Forever 21 vient d’ouvrir au Dix30. Je magasine avec ma sœur. Il me faut des jeans. Ceux achetés il y a quelques mois ne me vont plus. Les coutures menacent de lâcher, aux cuisses, à la taille. Quand je m’assois, un pli de chair se forme au-dessus de la boutonnière. Une boursouflure qui enfle d’une semaine à l’autre.
Je grossis. Mes hanches s’arrondissent, le creux de mes joues se comble. Effets secondaires de la psychothérapie réussie.
La boutique est pleine. Tandis que ma sœur et moi patientons devant la salle d’essayage, je nous compare dans le miroir adjacent. Sa silhouette est pleine et ferme, la mienne immature et flasque.

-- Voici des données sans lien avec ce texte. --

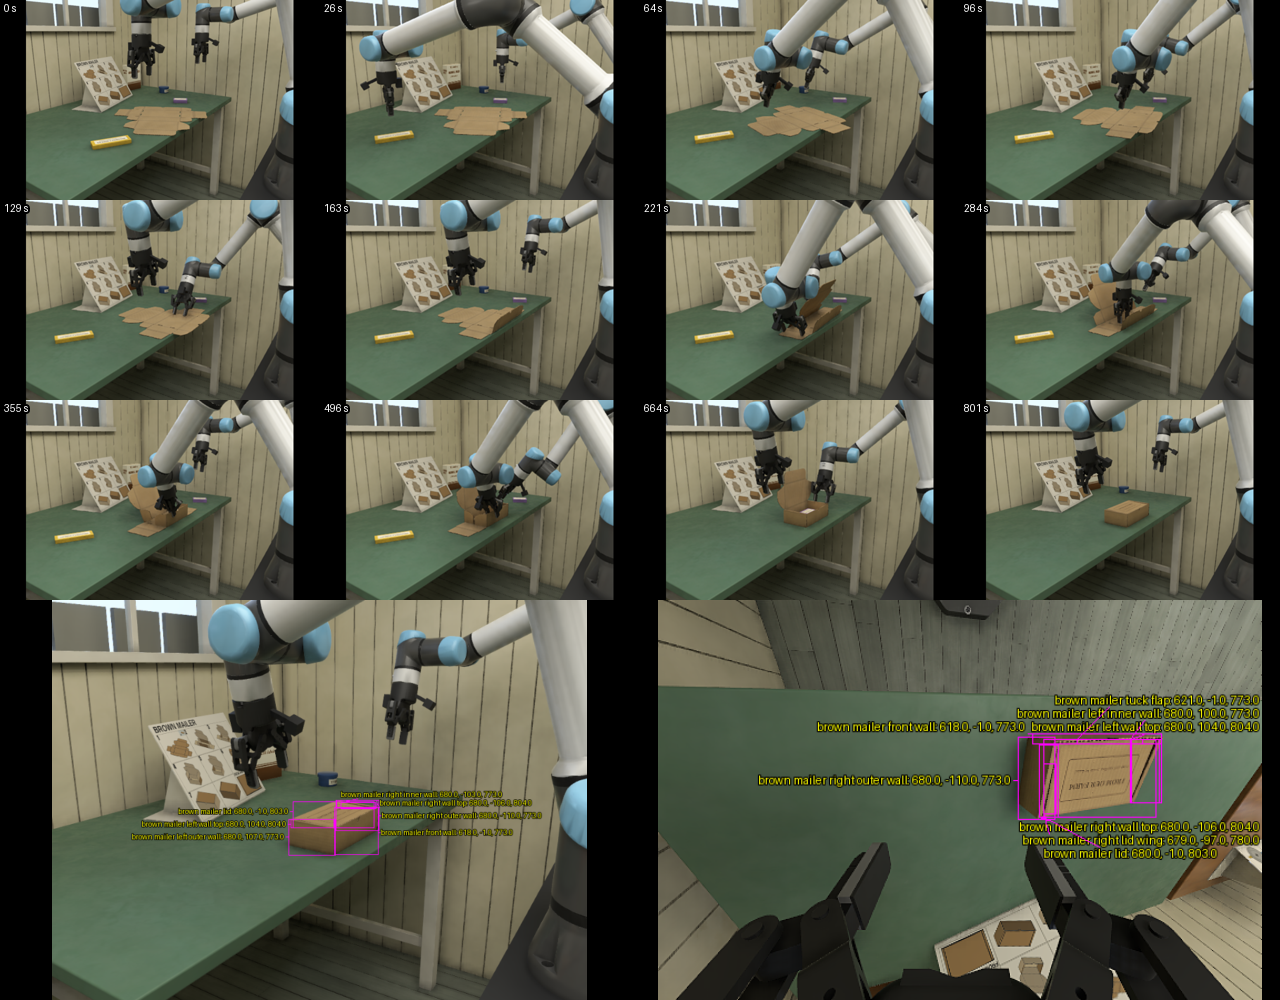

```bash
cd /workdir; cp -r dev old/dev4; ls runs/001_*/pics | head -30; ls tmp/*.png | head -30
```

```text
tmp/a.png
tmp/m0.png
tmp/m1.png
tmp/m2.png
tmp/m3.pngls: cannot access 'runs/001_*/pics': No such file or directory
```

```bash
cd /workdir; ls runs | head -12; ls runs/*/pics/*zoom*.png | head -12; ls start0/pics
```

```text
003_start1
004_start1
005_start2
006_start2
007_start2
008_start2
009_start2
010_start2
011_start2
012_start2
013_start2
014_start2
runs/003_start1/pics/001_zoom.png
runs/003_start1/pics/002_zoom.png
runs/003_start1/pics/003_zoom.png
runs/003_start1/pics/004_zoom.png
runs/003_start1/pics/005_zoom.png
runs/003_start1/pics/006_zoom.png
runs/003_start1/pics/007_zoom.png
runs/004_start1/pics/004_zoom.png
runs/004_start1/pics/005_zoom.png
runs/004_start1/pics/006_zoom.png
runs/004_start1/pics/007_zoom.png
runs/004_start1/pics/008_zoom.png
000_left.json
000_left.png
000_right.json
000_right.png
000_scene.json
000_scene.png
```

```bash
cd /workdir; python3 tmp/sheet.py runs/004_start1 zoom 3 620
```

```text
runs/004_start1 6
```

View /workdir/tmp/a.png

Malgré ses livres de plus, elle paraît svelte, dessinée. Je suis une fausse-mince-molle, une silhouette incertaine difficile à habiller, impossible à habiter.
C’est notre tour. On prend possession de nos cabines spacieuses au parfum neuf. J’enfile des jeans noirs aux jambes fuselées, que je peine à remonter jusqu’à la taille. Je rentre le ventre pour zipper, puis attacher. Le résultat est désastreux : un boudinage sombre.
Derrière le mur mitoyen, ma sœur me demande de sortir. Elle veut voir. Je ne peux pas. Mes jambes épaissies et mon cul comprimé dans le tissu bon marché ne sont pas montrables. Personne ne doit être témoin de mon état graisseux. Je l’entends pousser un soupir de l’autre côté.
À la sortie des cabines, je rends les jeans à la commis. Je me réfugie dans la section des tuniques, histoire de me draper, de flouer au maximum mes contours pour oublier que je ne ressemble plus à rien. Ma sœur vient me trouver, des pantalons noirs à la main, qu’elle me tend. La même paire, une taille plus grande.
– Je suis certaine qu’ils t’iront bien.